Concert : Mon plus grand souvenir de concert est lié à Marsatac. Souvenir brûlant de quelques larmes versées, planqué derrière les rideaux en fond de scène et Public Enemy qui entre pour un concert d’anthologie. Voir enfin pour la première fois le groupe dont on est fan, après plus de 15 ans d’absence en Europe. La joie et la fierté de se dire « c’est moi qui l’ai fait ». Voir défiler en accéléré les multiples péripéties depuis des mois enjambées pour finalement toucher au but. C’était en 2006 sur le J4 avant que le Mucem n’y soit construit. Moi et quelques membres de l’équipe regardions ça avec des yeux d’enfants. Les spectateurs en furie, venus par milliers, hurlaient les hymnes des pionniers du hip hop à l’unisson. On en pleurait de bonheur. Fight the power !
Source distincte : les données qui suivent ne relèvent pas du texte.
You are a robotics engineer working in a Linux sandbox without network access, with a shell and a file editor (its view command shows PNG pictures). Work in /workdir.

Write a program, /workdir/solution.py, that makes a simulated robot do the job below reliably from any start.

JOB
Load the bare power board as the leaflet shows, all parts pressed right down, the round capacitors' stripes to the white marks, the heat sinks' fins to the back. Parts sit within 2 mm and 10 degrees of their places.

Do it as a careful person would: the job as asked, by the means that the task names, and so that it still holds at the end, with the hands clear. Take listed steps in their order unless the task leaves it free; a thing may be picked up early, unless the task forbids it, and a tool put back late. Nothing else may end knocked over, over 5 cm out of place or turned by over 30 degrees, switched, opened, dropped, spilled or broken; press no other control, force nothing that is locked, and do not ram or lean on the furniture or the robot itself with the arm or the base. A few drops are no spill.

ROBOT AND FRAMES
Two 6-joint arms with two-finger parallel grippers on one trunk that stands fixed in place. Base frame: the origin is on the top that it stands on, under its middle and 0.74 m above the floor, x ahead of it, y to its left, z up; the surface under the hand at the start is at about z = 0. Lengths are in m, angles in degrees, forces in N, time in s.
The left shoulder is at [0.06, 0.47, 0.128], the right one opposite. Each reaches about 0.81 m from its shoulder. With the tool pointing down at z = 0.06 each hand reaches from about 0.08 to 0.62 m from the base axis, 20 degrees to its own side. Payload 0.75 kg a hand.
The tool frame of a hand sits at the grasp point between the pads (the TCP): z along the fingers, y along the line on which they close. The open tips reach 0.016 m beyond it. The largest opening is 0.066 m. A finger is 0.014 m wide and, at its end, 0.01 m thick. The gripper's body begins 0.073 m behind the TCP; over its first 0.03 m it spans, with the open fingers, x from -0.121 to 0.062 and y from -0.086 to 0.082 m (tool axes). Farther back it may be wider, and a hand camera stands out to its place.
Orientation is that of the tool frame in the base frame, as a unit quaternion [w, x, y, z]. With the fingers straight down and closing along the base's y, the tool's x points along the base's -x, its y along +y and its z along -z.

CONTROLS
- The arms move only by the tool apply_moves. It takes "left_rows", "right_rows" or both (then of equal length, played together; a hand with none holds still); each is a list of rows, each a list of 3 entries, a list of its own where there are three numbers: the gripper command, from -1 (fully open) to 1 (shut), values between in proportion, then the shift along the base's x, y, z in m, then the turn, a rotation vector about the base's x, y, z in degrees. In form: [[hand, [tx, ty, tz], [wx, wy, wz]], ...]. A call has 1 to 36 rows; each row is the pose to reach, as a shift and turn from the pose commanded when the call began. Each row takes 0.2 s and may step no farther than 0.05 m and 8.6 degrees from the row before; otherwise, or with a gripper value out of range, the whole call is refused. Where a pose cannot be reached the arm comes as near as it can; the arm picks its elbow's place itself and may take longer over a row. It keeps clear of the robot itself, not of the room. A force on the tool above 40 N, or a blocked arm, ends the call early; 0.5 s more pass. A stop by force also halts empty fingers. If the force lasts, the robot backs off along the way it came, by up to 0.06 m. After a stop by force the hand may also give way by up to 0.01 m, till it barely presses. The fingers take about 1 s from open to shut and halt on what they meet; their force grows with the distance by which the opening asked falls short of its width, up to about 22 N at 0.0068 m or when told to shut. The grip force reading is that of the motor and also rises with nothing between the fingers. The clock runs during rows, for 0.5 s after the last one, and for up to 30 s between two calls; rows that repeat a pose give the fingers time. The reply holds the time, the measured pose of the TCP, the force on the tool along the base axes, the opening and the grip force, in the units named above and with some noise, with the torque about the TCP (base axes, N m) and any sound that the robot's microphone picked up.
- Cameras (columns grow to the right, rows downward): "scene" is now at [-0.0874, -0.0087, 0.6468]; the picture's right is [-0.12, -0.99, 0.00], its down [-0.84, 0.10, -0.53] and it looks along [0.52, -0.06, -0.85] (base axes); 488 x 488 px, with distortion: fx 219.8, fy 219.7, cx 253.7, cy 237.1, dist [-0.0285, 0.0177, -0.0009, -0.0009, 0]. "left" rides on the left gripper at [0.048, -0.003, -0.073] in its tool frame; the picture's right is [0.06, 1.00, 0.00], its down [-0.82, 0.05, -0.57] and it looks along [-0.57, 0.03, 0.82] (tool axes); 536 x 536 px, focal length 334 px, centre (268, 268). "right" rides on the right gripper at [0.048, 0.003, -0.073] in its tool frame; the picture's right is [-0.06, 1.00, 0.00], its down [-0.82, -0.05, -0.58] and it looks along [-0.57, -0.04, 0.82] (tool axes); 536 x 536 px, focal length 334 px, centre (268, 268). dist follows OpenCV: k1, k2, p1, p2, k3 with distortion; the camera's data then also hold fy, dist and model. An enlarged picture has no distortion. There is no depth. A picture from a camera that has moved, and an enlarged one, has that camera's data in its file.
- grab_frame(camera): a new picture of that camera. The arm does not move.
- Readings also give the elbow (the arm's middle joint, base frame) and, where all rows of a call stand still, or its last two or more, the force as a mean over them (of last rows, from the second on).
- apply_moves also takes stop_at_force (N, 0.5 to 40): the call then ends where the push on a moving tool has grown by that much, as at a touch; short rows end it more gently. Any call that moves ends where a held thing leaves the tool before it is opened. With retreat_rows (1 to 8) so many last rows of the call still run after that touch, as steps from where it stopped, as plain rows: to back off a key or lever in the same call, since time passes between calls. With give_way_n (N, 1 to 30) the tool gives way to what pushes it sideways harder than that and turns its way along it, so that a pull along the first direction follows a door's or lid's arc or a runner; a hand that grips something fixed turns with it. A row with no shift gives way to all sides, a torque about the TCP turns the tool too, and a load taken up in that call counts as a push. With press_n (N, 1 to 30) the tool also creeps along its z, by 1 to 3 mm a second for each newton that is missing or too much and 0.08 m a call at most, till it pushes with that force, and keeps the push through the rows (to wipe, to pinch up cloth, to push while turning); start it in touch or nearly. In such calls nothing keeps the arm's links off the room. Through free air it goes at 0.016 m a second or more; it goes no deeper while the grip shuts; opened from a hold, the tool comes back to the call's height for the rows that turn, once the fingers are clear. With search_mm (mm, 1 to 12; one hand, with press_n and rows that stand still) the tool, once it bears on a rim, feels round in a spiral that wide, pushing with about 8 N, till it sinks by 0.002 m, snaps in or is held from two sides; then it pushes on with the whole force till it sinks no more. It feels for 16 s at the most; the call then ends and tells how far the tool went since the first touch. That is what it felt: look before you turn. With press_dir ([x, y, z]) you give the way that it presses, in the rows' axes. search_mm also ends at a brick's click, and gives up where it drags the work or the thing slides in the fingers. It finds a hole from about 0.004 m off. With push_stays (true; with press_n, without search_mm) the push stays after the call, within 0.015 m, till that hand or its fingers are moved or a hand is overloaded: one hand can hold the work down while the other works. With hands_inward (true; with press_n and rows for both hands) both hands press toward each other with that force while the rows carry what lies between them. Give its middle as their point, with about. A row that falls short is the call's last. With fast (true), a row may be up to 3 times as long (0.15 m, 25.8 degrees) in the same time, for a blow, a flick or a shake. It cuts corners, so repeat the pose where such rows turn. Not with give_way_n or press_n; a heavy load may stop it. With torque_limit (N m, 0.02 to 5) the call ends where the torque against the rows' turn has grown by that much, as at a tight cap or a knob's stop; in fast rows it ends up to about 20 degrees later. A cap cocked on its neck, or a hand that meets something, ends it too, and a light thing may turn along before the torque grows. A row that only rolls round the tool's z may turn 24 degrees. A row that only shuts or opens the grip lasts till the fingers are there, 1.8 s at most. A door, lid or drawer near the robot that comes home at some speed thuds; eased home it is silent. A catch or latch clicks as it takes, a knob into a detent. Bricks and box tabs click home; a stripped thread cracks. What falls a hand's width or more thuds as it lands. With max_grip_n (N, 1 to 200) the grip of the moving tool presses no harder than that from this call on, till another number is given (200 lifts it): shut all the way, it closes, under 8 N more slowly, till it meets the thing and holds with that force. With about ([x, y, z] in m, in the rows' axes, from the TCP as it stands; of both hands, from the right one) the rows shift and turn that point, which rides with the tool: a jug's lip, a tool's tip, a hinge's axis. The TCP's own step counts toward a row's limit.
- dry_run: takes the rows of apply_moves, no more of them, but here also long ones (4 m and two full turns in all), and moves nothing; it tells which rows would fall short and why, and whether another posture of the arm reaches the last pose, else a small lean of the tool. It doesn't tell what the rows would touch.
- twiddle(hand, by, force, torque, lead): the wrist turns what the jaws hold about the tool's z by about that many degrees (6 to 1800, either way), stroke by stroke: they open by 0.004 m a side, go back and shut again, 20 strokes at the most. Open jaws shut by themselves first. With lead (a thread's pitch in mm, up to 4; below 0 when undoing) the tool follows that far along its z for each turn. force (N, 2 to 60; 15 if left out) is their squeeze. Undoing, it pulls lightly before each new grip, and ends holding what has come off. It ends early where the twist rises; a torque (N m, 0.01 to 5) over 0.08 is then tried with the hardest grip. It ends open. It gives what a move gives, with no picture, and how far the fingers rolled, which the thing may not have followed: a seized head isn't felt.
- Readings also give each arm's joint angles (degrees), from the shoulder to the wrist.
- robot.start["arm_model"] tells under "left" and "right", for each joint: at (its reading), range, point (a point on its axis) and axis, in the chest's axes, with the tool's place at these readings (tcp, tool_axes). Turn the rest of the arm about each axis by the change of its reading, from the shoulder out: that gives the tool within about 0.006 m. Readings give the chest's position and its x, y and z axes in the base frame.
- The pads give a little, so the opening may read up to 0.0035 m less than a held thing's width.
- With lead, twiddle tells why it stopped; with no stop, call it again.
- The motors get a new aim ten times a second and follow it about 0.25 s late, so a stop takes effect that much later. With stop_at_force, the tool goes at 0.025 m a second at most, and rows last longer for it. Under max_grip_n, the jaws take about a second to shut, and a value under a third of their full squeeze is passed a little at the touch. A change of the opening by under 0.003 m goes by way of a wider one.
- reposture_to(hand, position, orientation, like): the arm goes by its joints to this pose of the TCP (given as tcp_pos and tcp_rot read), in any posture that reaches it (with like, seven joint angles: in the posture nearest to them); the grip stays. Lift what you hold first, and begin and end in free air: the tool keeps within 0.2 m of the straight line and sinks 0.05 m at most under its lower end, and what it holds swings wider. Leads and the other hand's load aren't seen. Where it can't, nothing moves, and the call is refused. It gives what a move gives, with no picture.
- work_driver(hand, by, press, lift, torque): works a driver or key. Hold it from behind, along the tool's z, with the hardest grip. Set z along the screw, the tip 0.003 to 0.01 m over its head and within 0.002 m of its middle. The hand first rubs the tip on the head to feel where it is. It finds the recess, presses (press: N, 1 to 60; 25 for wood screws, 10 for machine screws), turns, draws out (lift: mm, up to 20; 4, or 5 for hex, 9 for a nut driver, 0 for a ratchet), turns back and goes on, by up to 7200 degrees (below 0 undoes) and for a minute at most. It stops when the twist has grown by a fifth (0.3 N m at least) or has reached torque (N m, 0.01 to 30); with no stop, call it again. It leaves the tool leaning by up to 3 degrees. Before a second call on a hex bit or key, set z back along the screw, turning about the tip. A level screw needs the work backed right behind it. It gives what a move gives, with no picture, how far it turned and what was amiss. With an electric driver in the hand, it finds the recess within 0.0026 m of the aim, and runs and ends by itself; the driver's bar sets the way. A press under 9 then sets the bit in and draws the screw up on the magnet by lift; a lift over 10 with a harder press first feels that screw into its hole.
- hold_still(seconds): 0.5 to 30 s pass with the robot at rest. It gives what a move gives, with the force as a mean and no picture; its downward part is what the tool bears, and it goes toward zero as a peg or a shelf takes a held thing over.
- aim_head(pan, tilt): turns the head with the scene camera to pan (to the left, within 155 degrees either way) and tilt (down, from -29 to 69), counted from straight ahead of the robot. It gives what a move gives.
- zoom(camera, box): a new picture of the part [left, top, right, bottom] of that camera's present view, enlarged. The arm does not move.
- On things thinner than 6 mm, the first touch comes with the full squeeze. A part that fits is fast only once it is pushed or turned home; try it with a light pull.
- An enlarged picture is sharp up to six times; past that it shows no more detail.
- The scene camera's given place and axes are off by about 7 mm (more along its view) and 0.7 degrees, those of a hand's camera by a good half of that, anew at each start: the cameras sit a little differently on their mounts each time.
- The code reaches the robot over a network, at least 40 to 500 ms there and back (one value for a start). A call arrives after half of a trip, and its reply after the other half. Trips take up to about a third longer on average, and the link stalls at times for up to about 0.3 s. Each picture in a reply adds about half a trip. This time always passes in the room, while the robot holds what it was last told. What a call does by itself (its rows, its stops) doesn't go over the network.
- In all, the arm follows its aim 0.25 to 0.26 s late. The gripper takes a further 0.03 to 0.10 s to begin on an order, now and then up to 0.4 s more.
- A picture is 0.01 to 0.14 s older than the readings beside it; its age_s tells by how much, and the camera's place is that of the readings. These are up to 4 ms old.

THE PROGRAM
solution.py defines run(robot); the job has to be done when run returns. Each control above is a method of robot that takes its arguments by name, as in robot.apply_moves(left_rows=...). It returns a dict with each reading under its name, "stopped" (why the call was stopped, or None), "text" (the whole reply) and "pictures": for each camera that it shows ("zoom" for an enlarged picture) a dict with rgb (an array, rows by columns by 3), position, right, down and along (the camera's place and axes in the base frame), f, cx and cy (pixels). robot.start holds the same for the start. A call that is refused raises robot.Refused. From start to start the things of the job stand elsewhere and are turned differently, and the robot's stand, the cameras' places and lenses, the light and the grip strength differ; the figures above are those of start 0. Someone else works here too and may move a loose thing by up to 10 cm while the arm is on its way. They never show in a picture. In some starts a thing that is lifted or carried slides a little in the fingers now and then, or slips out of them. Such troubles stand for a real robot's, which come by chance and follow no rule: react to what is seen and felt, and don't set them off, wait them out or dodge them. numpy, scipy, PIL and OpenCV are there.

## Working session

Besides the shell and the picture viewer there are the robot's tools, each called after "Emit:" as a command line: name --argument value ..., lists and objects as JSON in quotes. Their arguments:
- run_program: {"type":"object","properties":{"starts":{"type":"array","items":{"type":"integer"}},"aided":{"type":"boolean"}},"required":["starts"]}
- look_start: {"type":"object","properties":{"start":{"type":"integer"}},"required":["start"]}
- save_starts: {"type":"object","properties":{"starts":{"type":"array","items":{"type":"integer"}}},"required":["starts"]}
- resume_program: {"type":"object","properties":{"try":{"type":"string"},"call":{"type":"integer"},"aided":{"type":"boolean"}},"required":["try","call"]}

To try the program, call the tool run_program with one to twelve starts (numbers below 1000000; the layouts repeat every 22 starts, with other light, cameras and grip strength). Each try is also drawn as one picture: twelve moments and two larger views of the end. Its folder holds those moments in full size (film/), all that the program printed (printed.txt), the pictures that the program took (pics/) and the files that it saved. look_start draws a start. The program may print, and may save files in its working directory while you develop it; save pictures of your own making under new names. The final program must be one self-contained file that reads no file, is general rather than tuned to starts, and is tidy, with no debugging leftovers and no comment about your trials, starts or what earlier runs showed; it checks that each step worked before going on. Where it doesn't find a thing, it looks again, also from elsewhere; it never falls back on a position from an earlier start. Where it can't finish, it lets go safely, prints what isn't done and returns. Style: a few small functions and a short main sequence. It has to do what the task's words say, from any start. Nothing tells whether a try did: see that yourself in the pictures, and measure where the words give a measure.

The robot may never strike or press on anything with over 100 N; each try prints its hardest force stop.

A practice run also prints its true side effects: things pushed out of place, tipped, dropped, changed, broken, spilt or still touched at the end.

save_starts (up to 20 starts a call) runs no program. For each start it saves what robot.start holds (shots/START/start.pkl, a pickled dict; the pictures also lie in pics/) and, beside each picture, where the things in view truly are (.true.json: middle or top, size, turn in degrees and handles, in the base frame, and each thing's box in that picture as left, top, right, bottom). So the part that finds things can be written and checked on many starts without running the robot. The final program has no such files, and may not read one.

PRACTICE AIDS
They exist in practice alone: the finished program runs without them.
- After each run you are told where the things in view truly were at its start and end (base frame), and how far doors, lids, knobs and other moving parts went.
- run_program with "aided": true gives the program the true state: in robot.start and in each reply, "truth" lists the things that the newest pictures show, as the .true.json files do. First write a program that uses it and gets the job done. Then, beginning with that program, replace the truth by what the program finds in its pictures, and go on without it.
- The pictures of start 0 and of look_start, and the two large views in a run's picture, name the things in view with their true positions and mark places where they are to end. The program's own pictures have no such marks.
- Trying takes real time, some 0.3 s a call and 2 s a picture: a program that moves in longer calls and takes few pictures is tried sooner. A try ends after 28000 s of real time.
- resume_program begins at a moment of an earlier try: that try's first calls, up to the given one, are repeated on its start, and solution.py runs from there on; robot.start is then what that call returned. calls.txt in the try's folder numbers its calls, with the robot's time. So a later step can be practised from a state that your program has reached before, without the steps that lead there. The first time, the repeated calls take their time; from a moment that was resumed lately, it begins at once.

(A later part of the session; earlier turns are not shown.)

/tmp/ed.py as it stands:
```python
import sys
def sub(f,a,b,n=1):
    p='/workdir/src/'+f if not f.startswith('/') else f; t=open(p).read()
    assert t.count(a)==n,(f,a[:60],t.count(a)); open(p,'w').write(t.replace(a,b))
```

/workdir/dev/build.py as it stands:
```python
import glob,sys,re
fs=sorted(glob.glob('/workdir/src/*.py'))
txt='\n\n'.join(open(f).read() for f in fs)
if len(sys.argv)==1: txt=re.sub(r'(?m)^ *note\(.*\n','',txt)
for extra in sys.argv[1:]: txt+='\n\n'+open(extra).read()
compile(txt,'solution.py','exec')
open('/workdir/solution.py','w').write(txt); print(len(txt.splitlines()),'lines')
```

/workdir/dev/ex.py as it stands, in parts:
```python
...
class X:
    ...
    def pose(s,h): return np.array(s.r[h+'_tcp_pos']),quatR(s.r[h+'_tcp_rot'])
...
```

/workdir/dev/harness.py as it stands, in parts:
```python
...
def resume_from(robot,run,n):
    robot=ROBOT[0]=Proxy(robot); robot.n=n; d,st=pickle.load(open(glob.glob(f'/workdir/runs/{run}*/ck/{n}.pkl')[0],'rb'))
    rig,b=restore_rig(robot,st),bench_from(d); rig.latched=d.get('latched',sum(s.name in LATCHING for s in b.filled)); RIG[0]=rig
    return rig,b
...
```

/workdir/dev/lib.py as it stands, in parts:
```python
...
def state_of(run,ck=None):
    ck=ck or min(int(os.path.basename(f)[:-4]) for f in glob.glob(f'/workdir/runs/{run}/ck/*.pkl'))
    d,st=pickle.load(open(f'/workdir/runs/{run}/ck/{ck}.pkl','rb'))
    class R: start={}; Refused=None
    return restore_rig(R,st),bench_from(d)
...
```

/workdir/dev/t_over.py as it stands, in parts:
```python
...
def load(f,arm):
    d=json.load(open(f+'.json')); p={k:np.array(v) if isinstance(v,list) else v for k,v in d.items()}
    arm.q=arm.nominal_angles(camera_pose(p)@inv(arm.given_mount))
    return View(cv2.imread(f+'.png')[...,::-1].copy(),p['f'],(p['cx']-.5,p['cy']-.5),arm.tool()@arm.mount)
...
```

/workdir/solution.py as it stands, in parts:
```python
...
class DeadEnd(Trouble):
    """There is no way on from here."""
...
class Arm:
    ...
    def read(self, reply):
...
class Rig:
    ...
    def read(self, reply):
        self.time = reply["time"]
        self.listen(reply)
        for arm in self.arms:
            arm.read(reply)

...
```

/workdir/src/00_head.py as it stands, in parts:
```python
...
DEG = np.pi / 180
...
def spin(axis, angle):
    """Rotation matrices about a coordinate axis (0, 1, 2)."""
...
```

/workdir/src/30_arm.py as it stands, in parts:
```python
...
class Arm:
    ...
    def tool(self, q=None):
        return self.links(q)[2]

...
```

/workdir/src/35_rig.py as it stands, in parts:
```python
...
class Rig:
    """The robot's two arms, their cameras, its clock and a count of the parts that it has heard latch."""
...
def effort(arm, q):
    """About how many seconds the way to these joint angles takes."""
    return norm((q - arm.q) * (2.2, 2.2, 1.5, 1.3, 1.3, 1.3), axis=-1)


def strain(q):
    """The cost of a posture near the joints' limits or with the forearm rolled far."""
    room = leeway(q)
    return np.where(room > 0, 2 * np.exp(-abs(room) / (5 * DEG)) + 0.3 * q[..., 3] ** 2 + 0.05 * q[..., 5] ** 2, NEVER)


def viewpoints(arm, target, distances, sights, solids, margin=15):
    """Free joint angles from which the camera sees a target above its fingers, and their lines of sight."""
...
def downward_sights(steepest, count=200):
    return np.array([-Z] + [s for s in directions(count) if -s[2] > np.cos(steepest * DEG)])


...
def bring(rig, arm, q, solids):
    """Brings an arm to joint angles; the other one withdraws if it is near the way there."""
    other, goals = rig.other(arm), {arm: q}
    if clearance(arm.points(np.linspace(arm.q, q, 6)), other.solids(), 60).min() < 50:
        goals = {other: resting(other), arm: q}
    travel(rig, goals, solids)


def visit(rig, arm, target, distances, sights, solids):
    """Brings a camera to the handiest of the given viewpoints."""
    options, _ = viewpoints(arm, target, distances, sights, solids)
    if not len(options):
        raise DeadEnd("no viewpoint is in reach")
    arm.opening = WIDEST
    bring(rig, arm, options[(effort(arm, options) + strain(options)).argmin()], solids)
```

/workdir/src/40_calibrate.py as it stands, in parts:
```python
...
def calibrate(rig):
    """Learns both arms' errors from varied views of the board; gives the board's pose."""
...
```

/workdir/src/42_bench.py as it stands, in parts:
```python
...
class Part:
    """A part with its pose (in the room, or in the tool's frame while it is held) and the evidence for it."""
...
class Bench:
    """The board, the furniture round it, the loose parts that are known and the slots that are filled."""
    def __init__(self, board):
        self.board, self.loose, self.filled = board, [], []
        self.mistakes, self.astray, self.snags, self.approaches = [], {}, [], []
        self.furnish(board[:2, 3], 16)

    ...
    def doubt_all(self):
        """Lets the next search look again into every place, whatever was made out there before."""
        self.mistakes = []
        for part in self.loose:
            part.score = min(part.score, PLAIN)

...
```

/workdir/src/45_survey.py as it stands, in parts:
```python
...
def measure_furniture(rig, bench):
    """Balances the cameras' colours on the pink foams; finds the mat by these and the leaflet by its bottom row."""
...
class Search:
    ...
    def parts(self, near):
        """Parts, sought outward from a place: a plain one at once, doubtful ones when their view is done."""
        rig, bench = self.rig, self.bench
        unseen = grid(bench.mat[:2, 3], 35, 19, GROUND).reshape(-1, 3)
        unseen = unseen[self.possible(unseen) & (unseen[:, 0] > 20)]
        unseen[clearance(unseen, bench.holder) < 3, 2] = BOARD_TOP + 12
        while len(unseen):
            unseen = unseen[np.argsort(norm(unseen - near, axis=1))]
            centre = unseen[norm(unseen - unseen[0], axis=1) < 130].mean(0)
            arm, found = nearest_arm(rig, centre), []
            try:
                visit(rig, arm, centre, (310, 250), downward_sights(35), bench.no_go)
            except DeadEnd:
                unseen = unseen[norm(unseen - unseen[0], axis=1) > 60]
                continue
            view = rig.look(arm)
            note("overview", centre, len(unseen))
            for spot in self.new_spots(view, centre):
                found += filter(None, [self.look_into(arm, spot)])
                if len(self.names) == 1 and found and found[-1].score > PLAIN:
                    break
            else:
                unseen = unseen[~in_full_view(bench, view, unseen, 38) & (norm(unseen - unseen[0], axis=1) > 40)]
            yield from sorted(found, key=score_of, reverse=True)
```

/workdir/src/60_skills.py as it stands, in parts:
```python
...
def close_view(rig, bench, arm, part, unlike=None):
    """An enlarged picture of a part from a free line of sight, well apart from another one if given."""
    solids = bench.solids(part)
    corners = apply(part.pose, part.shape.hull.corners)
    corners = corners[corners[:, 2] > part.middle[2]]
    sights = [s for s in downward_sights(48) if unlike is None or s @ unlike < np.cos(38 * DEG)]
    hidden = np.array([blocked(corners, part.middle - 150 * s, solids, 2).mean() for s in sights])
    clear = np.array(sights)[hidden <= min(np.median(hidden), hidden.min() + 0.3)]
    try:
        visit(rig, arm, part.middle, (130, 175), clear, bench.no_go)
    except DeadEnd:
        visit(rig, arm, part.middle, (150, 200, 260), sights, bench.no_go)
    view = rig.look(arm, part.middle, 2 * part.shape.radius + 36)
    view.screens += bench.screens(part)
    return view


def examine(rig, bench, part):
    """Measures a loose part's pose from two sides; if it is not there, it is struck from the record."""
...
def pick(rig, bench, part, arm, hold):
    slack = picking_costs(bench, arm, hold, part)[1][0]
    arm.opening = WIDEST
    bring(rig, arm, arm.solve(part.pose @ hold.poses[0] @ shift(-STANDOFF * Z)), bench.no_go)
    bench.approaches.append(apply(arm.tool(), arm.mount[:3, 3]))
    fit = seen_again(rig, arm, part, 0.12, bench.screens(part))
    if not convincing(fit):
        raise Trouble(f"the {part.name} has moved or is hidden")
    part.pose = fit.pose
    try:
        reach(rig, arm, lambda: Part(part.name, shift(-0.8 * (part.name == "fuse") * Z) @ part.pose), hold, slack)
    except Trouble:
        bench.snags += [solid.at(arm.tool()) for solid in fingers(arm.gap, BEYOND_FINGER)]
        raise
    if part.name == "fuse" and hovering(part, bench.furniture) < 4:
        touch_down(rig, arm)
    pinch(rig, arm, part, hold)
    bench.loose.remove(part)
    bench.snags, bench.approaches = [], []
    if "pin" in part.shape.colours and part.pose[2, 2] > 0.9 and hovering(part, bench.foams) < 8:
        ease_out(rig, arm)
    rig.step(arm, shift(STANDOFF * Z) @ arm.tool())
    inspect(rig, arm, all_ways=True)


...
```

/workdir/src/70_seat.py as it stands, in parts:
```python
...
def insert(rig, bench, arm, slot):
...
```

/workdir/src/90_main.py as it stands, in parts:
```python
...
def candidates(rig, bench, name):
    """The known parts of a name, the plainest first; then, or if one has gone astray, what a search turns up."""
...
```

Ta plus grande émotion musicale : Je ne saurais pas trop dire quelle fut ma plus grande émotion musicale. J’en ai eu des dizaines depuis des dizaines d’années. J’ai vu des centaines de concerts, écouté des milliers de disques… Peut-être la découverte des fêtes techno à Londres au début des années 90, bien avant que je ne travaille dans le milieu de la musique. La fraîcheur de la nouveauté. L’excitation du jamais vu, jamais entendu. Les émotions sincères et brutes des débuts… peut-être…Peut-être aussi le visionnage et l’écoute à répétition du titre « Take me to the river » tiré de « Stop Making Sense » le live de Talking Heads filmé par Jonathan Demme.  Le groupe est au sommet dans cette captation de concert jamais égalée. Immense reprise du standard soul d’Al Green. Plus jeunes, mes enfants n’en pouvaient plus d’entendre ce morceau. Moi ça va, je continue à me le passer régulièrement pour 5 minutes et 32 secondes de béatitude musicale. « Crosseyed and Painless » le morceau qui suit est également redoutable. En fait, tout ce live est génial. 

Ton espoir pour le futur : Mon espoir pour le futur est assez concret et le futur en question, j’espère, assez proche. Nous avons un projet de réhabilitation du Théâtre de l’Œuvre que j’aimerais voir se concrétiser assez rapidement en 2024/2025. Il s’agit de rénover et de valoriser l’ensemble du bâtiment du théâtre, dont une partie est malheureusement inutilisée aujourd’hui. L’ambition est de faire de ce lieu de plus de 1000m2 un lieu propice au respect, aux rencontres et à la convivialité. Un lieu simple, chaleureux, vivant et agile. Un lieu pour les artistes, les spectateurs, les enfants, les habitants, les jeunes, les vieux, les bénévoles, les professionnels, les amateurs. Un havre des possibles.